Clarence Thomas Just Told Every Progressive in America That Their Ideology Has an Expiration Date — And He Brought Receipts

Justice Clarence Thomas — 77 years old, 35 years on the Supreme Court, and still the most dangerous man in Washington if you’re a leftist — just walked into the University of Texas at Austin School of Law and told a room full of law students that progressivism and the Declaration of Independence “cannot coexist forever.” He said it calmly. He said it clearly. And he meant every word of it.

Somewhere, a gender studies professor just spilled oat milk all over her laptop. Unbelievable.

Thomas was there to commemorate the 250th anniversary of the Declaration of Independence, and instead of delivering some boring ceremonial speech about unity and healing — the kind of lukewarm mush that every other public figure would have served up — he went straight for the jugular. The core argument? Progressivism holds that your rights come from the government. The Declaration says they come from God. Those two ideas are on a collision course, and Thomas isn’t pretending otherwise.

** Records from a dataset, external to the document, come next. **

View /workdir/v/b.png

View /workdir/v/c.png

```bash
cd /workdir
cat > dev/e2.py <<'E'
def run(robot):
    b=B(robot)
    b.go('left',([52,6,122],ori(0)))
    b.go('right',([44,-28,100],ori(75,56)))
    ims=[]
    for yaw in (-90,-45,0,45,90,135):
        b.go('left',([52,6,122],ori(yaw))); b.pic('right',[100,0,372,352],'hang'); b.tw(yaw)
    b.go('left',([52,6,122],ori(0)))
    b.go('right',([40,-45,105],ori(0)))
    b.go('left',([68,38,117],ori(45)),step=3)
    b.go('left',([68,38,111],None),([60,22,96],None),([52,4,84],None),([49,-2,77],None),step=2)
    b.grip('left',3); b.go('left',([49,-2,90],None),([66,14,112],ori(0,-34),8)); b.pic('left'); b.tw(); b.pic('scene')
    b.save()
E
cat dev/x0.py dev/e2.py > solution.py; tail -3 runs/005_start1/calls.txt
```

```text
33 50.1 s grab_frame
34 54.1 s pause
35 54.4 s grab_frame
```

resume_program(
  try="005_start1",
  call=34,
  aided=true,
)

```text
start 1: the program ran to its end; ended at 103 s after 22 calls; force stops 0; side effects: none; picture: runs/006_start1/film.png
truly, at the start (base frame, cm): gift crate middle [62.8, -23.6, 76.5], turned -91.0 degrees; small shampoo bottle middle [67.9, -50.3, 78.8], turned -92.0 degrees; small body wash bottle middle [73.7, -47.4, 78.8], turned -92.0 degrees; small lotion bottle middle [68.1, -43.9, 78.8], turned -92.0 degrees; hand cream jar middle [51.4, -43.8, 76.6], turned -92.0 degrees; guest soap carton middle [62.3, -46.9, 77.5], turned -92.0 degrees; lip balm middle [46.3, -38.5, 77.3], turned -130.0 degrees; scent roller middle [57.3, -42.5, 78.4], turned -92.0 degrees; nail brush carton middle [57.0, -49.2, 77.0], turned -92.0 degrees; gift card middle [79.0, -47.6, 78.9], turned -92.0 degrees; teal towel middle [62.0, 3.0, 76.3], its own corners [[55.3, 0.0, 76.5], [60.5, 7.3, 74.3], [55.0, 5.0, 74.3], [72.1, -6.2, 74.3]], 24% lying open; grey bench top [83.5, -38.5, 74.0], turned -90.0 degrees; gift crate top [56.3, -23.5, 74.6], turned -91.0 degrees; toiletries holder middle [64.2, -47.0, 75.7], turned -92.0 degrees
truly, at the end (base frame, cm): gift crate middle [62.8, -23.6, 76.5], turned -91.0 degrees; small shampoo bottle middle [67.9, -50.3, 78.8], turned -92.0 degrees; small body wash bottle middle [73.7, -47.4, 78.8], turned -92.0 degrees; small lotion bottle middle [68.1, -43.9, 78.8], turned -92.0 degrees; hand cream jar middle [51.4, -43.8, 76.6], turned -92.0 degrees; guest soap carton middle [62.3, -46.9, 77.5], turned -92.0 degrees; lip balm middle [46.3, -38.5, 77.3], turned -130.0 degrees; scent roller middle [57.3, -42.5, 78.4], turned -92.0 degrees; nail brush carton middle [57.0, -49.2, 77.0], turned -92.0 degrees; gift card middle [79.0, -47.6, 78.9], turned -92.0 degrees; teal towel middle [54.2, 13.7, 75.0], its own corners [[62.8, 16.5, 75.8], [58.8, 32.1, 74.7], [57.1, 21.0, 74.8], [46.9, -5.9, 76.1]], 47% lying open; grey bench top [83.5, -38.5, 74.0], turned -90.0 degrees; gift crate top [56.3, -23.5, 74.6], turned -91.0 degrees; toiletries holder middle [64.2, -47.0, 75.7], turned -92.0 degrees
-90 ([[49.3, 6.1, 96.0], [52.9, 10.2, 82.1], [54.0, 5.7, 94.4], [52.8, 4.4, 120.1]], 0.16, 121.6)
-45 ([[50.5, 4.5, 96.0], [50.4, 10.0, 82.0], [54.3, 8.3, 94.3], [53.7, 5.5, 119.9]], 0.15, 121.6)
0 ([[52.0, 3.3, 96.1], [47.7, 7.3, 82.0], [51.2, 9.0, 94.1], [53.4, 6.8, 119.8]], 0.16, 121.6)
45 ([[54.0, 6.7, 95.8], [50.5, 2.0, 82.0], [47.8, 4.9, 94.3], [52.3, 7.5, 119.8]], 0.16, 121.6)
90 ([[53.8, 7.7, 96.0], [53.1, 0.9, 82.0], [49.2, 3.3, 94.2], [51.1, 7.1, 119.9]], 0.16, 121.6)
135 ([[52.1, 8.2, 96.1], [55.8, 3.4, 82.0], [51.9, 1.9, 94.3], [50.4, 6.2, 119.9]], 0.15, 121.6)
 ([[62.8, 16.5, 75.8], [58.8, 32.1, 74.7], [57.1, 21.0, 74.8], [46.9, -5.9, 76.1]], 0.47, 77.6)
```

“It holds that our rights and our dignities come not from God, but from government,” Thomas said of the progressive worldview. Read that again. That’s not some talk radio host riffing between commercial breaks. That’s the longest-serving member of the United States Supreme Court — the second-longest-serving justice in the entire history of the Court — laying it out in plain English at one of the most prestigious law schools in the country.

And then he went full history professor on them.

Thomas traced progressivism back to its “most prominent advocate” — President Woodrow Wilson. Yeah, THAT Woodrow Wilson. The one who resegregated the federal government, screened a KKK propaganda film in the White House, and described the American people as “selfish, ignorant, timid, stubborn and foolish.” Wilson complained that Americans did “too much by vote and too little by expert rule” and openly admired Germany’s “docile and acquiescent” people.

(So the founding father of American progressivism thought we were all idiots who should shut up and let the experts run everything. And Democrats wonder why we don’t trust their “experts” on climate, gender, economics, or anything else.)

But Thomas didn’t stop at Wilson. He connected the progressive ideology — this idea that government grants rights instead of God — directly to eugenics and segregation. He cited Plessy v. Ferguson, the Supreme Court case that gave us “separate but equal.” He cited Buck v. Bell, the case where the Court ruled that the government could forcibly sterilize people it deemed “unfit.” And then he drew the line all the way out to its logical conclusion: Stalin, Hitler, Mussolini, and Mao.

Now, before the fact-checkers start hyperventilating — Thomas wasn’t saying progressives are literally Nazis. He was making a philosophical argument that has been made by serious scholars for decades: when you replace God-given natural rights with government-granted privileges, you open the door to every atrocity of the 20th century. Because if the government gives you your rights, the government can take them away. And historically? It does.

That’s not a hot take. That’s just history.

What makes this speech matter isn’t just what Thomas said — it’s WHERE he said it. The University of Texas at Austin. A major public university. The kind of campus where students are marinated in progressive ideology from orientation day to graduation. Thomas walked into that environment and told those students, point-blank, that the worldview their professors have been feeding them is fundamentally incompatible with the document that created their country.

And then he told them what to do about it. Stand up in class. Confront antisemitism. Stand up for religion. Run for a local school board. Not “post about it on social media” or “start a petition.” Actual, concrete, real-world action.

This is why the Left has spent 35 years trying to destroy Clarence Thomas. They’ve called him every name in the book. They’ve investigated his wife. They’ve demanded his recusal from cases. They’ve run hit pieces questioning whether he even deserves to be on the bench — as if a man appointed by a president and confirmed by the Senate somehow needs their permission to keep serving.

They do all of this because they know what he is. He’s the one member of the Court who will say out loud what the rest of them are too careful to say. Progressivism is not just a different political preference. It is a competing value system that is fundamentally at odds with the principles this country was built on. And one of them is going to win.

Thomas has been on the Court since 1991. He was appointed by George H.W. Bush. He has outlasted every political movement that tried to take him down, and at 77, he’s still walking into hostile territory and speaking truths that make the entire progressive establishment squirm.

Legend. Absolute legend.

The Declaration of Independence turns 250 this year. Clarence Thomas just made sure we’re still arguing about what it means — and more importantly, that at least one branch of government still believes it.